Providing incremental updates for queries, part I

After discussing the importance of modeling and the concept of model queries (with OCL and EMF-IncQuery), one of the introductory blog posts presented the challenge posed by model evolution. Incremental query evluation was suggested then as a solution, without going into the details of how it can be achieved for a query language such as the one of EMF-IncQuery. Taking advantage of the previously discussed foundations in formal logic, the applied incremental strategy will be outlined here.

Elementary model queries

In analogy to elementary query statements introduced during the discussion of the propositional logic-based language subset, elementary model queries are the following:

  • retrieve the model elements of a certain type,
  • retrieve pairs of model elements, where the first one points to the second one using a reference of a given type,
  • retrieve pairs of a model element and an attribute value, the the given attribute of the model element takes the associated value

The first task is obtaining the results to these elementary queries. This involves traversing the entire model, and gather each object or edge that conforms to the types indicated in the queries. The results sets can then be cached for later use.

The second problem is that of providing incremental updates to the results of elementary queries. This requires us to register update notification listeners for the entire model. Whener the model is modified somehow, no matter how the change is performed and what initiated it, the listeners will be notified of this change.

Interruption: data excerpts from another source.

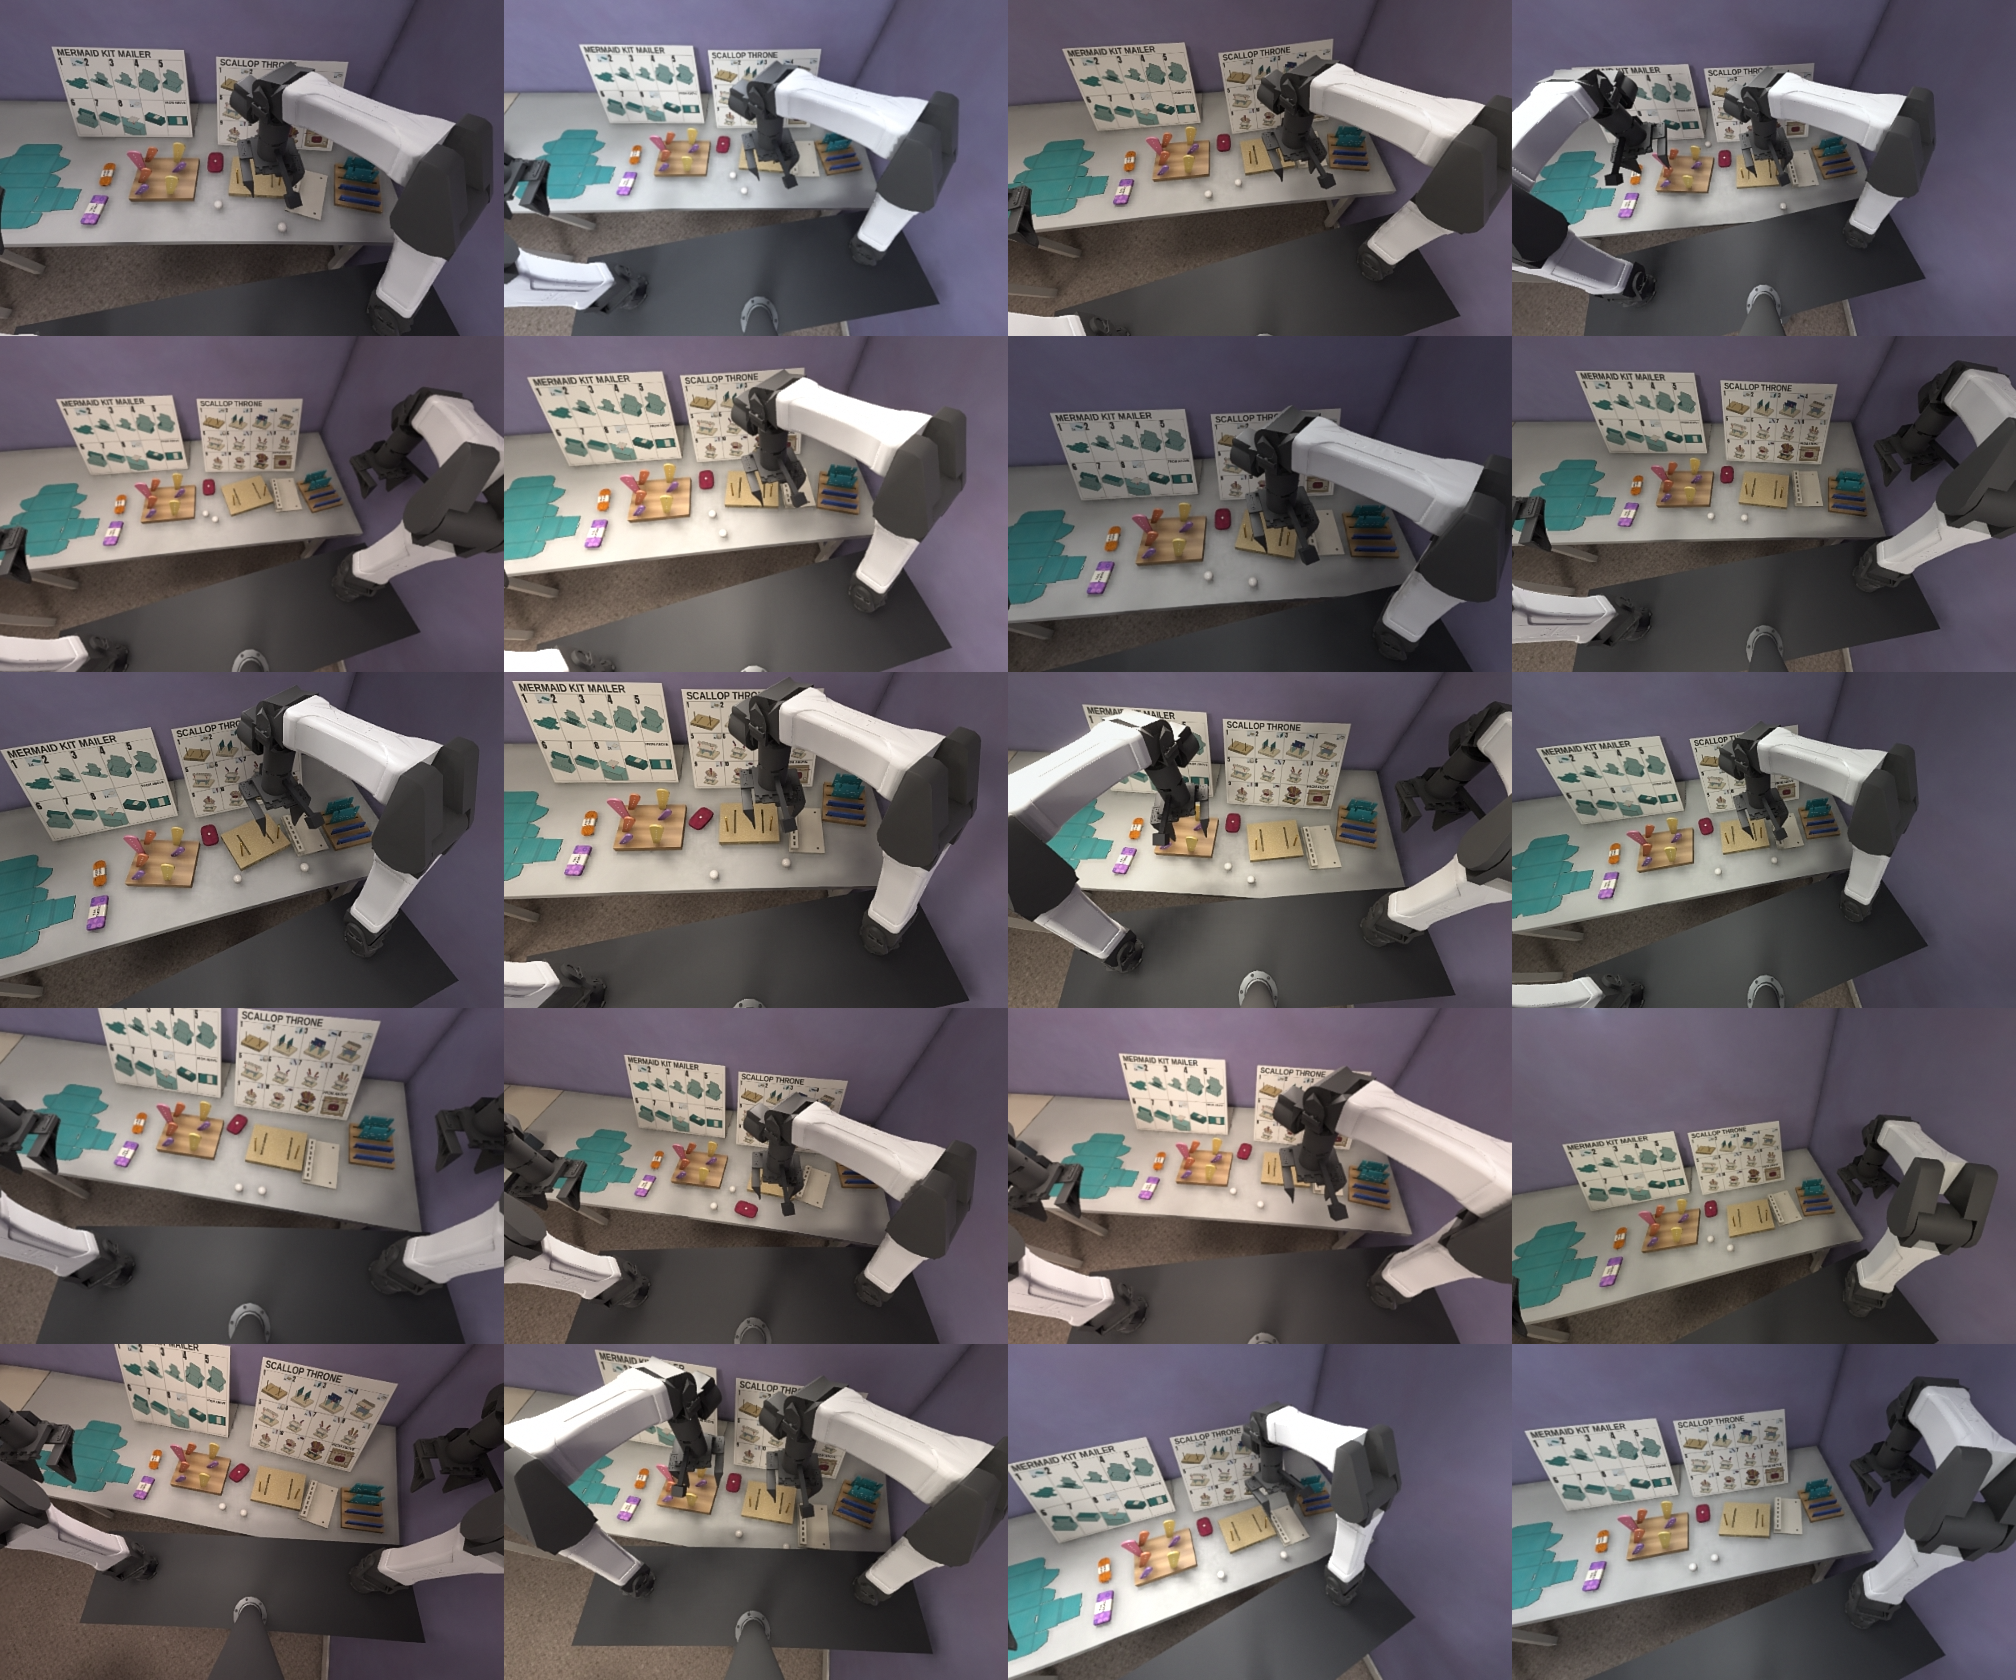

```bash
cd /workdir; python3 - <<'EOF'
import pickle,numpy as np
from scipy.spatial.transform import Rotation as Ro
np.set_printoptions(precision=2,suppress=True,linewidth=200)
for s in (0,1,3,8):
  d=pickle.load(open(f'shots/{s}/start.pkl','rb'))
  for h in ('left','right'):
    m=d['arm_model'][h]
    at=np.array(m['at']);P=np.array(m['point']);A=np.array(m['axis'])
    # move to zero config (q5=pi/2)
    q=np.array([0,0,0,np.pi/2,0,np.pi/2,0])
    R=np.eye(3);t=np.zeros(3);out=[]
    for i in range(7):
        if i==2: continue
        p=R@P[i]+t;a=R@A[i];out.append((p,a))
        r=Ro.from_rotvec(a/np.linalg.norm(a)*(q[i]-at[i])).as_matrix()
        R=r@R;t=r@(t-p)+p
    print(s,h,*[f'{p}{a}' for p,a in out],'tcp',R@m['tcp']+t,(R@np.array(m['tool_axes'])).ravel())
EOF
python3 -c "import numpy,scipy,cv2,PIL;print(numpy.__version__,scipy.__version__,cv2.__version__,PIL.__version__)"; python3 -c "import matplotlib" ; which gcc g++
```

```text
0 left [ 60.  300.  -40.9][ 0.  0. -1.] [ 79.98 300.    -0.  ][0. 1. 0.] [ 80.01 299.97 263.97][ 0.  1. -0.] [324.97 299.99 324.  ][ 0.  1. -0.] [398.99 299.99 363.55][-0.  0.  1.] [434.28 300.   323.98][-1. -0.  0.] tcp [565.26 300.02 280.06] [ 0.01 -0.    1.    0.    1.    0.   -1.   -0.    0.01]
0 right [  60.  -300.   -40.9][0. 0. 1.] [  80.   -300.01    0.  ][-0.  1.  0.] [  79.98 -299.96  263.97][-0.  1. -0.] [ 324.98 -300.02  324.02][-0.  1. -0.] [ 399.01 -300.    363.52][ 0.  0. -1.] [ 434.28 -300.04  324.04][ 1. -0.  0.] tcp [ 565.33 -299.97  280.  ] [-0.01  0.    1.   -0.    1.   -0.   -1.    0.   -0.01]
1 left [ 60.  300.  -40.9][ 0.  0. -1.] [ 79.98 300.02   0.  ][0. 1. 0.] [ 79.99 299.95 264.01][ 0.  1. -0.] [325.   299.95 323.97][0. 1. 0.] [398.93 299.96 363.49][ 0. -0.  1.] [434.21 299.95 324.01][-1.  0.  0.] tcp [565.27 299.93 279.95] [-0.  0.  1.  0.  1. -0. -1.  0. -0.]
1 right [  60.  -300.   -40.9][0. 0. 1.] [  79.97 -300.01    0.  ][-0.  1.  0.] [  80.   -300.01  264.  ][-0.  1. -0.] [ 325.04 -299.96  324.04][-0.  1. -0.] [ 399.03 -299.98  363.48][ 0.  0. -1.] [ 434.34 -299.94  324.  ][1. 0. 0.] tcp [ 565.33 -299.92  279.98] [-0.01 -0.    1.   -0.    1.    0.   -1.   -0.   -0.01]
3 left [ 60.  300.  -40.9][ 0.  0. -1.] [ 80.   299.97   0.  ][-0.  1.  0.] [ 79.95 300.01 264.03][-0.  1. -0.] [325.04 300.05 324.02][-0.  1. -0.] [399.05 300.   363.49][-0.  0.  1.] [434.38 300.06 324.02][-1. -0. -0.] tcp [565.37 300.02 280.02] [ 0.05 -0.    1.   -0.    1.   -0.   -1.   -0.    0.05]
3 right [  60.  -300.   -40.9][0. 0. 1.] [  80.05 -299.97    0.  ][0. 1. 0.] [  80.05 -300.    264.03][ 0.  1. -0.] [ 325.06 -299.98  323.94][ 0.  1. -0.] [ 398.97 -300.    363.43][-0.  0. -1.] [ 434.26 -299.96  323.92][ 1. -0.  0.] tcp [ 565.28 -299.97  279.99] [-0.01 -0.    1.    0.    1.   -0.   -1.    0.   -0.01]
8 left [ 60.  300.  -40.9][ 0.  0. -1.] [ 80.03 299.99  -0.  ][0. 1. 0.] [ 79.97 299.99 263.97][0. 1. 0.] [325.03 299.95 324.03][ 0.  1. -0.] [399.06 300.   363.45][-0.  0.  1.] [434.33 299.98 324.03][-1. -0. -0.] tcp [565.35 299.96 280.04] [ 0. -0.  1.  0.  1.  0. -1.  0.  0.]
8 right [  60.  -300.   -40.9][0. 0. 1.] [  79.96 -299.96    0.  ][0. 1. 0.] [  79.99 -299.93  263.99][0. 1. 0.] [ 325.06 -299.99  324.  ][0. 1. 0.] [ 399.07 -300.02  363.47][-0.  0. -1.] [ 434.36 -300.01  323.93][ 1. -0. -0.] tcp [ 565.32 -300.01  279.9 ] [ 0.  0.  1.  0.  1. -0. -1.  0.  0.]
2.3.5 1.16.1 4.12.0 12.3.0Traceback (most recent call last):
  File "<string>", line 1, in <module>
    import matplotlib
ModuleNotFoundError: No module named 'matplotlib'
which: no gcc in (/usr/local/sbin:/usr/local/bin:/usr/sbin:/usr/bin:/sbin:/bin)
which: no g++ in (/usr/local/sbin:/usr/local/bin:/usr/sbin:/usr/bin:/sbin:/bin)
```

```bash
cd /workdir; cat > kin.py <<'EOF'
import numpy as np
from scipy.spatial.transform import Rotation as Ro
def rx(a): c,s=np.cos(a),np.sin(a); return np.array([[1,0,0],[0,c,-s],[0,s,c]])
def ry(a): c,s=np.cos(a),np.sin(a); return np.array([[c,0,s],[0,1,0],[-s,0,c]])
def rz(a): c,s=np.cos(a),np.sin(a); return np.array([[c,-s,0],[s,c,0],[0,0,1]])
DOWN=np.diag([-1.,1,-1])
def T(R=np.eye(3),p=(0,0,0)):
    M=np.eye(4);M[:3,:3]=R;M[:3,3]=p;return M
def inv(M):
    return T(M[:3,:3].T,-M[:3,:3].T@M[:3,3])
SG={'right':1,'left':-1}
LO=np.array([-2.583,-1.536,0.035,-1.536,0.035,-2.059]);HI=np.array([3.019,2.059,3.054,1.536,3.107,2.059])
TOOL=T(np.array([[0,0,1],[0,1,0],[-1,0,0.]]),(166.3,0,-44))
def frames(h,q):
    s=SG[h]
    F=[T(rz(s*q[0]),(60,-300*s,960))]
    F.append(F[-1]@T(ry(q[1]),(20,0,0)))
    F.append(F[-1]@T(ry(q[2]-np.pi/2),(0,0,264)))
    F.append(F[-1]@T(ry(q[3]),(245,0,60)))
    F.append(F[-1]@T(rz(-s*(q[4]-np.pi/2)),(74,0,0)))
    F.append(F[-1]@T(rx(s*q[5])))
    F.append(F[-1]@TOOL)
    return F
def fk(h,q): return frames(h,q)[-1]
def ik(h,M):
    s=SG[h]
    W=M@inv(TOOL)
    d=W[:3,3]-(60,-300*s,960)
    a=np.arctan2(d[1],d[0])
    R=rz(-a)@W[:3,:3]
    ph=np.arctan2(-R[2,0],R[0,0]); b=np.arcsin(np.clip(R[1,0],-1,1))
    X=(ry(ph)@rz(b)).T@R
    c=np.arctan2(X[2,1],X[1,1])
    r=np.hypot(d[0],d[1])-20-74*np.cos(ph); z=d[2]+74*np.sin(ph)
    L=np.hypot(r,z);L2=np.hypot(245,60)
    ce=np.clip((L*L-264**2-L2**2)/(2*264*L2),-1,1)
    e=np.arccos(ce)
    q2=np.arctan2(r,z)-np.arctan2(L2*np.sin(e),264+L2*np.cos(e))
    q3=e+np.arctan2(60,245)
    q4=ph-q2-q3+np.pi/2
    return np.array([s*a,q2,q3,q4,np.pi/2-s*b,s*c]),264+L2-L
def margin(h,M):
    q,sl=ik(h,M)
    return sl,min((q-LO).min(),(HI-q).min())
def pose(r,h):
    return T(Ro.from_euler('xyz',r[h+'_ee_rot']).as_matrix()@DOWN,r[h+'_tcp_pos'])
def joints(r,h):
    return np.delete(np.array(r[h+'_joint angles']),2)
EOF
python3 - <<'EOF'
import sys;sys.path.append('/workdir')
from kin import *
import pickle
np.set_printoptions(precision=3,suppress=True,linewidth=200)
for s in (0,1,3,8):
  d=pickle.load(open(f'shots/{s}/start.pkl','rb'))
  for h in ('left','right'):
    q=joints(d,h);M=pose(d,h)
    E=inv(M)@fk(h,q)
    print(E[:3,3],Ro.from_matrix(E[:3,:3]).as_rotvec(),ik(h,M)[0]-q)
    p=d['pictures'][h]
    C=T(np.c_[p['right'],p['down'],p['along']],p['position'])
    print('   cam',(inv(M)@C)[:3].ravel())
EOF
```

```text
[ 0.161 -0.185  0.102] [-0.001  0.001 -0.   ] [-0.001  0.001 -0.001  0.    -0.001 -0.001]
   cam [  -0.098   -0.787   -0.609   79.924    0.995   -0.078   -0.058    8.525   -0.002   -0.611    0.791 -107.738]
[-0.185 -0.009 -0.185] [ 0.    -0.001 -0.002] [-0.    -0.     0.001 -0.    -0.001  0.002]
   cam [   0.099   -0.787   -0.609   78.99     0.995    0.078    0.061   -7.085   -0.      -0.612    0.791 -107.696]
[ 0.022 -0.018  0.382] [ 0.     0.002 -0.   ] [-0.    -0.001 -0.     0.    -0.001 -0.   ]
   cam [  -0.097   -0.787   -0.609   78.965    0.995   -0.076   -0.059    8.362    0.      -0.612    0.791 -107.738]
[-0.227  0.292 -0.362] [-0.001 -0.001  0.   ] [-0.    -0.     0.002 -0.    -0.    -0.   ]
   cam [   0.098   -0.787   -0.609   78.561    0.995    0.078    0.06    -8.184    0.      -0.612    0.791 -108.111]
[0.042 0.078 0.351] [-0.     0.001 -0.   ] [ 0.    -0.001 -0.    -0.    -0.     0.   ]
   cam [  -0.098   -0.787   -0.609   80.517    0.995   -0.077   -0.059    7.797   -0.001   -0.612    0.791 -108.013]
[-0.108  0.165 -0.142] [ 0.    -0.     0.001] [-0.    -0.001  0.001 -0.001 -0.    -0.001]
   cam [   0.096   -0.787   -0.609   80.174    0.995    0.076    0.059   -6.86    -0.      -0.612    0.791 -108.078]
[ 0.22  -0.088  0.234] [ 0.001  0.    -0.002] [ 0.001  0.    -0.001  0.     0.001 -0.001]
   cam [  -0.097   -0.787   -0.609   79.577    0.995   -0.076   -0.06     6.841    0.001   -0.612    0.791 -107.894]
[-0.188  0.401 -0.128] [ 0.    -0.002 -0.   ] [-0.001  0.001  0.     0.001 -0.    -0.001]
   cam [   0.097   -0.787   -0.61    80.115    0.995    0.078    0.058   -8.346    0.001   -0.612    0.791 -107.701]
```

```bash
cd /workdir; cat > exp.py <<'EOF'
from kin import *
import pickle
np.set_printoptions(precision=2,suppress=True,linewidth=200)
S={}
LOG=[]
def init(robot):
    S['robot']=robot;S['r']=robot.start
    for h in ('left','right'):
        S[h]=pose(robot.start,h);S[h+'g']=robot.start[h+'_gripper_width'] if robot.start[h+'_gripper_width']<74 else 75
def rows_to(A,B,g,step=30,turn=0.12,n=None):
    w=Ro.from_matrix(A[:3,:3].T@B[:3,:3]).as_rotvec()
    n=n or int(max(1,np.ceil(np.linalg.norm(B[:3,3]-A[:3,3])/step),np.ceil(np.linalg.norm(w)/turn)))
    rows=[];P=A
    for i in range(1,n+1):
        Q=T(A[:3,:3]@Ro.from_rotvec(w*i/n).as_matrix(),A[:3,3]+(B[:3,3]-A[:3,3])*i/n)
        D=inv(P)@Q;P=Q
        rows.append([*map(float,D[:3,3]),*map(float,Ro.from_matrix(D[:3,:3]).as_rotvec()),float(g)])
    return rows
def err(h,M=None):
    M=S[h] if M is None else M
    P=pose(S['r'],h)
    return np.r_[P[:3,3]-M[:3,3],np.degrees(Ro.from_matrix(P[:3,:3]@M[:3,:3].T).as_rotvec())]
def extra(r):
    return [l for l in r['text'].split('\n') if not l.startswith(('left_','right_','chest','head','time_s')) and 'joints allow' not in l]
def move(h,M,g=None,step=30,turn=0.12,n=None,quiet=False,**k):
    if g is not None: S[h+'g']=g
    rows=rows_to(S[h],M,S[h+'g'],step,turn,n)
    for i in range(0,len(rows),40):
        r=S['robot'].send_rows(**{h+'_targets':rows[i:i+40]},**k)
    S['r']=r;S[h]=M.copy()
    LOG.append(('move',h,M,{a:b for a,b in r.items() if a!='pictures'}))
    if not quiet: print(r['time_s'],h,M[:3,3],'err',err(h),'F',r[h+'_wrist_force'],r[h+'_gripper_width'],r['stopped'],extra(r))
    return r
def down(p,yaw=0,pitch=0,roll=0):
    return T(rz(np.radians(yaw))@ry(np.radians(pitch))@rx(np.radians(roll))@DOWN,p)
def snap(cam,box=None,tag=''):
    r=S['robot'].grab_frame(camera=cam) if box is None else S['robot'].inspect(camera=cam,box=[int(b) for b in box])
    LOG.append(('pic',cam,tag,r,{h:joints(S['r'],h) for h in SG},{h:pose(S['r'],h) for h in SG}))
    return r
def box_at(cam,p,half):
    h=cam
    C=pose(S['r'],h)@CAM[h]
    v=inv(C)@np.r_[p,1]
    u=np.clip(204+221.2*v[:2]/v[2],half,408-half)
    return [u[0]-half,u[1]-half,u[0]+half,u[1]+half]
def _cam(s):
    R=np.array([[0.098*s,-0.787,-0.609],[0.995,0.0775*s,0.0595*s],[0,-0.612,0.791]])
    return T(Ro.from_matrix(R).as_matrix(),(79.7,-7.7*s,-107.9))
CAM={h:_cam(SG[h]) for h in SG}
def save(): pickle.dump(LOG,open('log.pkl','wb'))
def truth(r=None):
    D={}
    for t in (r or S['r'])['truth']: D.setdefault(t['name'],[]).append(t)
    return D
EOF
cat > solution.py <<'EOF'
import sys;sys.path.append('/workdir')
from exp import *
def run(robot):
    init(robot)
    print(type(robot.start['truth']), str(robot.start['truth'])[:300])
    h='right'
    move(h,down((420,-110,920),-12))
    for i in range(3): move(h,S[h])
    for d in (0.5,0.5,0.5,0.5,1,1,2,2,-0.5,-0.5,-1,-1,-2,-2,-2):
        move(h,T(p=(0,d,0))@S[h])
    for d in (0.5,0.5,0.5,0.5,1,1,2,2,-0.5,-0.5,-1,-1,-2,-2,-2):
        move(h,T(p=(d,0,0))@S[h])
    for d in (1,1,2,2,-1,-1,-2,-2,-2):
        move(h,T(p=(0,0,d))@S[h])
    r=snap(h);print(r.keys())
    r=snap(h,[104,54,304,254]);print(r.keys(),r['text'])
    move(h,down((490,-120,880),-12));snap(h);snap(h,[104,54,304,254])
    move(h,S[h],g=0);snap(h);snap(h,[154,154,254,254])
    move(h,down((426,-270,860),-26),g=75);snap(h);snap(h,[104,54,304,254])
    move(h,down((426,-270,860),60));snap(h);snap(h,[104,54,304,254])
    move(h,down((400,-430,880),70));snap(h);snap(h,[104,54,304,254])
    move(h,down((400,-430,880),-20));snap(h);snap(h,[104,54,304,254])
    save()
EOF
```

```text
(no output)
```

The result can be transformed and filtered, to find out which of the result caches should be updated and how.

For example, the elementary query "retrieve all school classes and students where the student is a member of the class" will be associated with a cache of class-student pairs. When a student is moved from one class to another, the model releases change notifications which are translated by the listeners into the action of removing the obsolete entry from the cache, and adding the updated one.

Note that equality and inequality were mentioned before as atomic formulas alongside these elementary model queries. Their results sets, however, can not and need not be cached in advance; they will be used as mere filters, as shown in the next example.


Once incrementally maintained caches have been established for simpler queries, the results of more complex queries constructed from them using conjunctive, disjunctive and negative connectives, as well as quantification. The initial cache population is performed by applying set operations on the results of simlper queries: union for discjunction, relational join for conjunction, difference for negation, and relational projection for quantification.

Similarly to how elementary query caches reacted to changes of the model, the result of connectives has to be updated whenever the results of the constituent simple queries are.

For example, the set of all pairs of classmates is expressed as the following query:

pattern classmates(s1: Student, s2: Student, cl: SchoolClass) = {
  SchoolClass.students(cl, s1);
  SchoolClass.students(cl, s2);
  s1 != s2;

Note that this query is a conjunction of two (equivalent) elementary queries, and an inequality statement. The match set of the pattern is therefore derived using a relational operation called "join" from the set of school class - student pairs, with an inequality filtering prepended. And when elementary query results for "SchoolClass.students" are updated by an insertion (i.e. a new student joins a class), other students from the same class are looked up from the cached query results, and thus new matches of the pattern are produced, ready to be stored in the cached match set (after filtering out the singular case where the inequality statement does not hold).


It has been mentioned before that attribute expressions are outside the domain of the fundamental formal logic underpinning the query language, therefore they cannot be, in general, evaluated incrementally. However, all such attribute expressions are required to be deterministic, which enables the incremental evaluator to reuse previously computed values.

For example, consider the following pattern:

pattern courseTuitionFee(c: Course, fee) = {
    Course.weight(c, weight);
    fee == eval(Math.max(450.0, 100.0 + weight * 40.0));

When the value of the weight attribute is assigned for a new course, the tuition fee will be computed using a complex formula, and the match (the pair formed of the course and its newly computed fee) will be stored in the incremental cache. When the weight of the course is changed, the course-weight pair will be removed from the cache of the constituent elementary query; the fee that was once computed for course can be looked up, and the result removed from the match set cache.

Acknowledgement: this research was supported by the European Union and the State of Hungary, co-financed by the European Social Fund in the framework of TÁMOP 4.2.4. A/-11-1-2012-0001 ‘National Excellence Program’.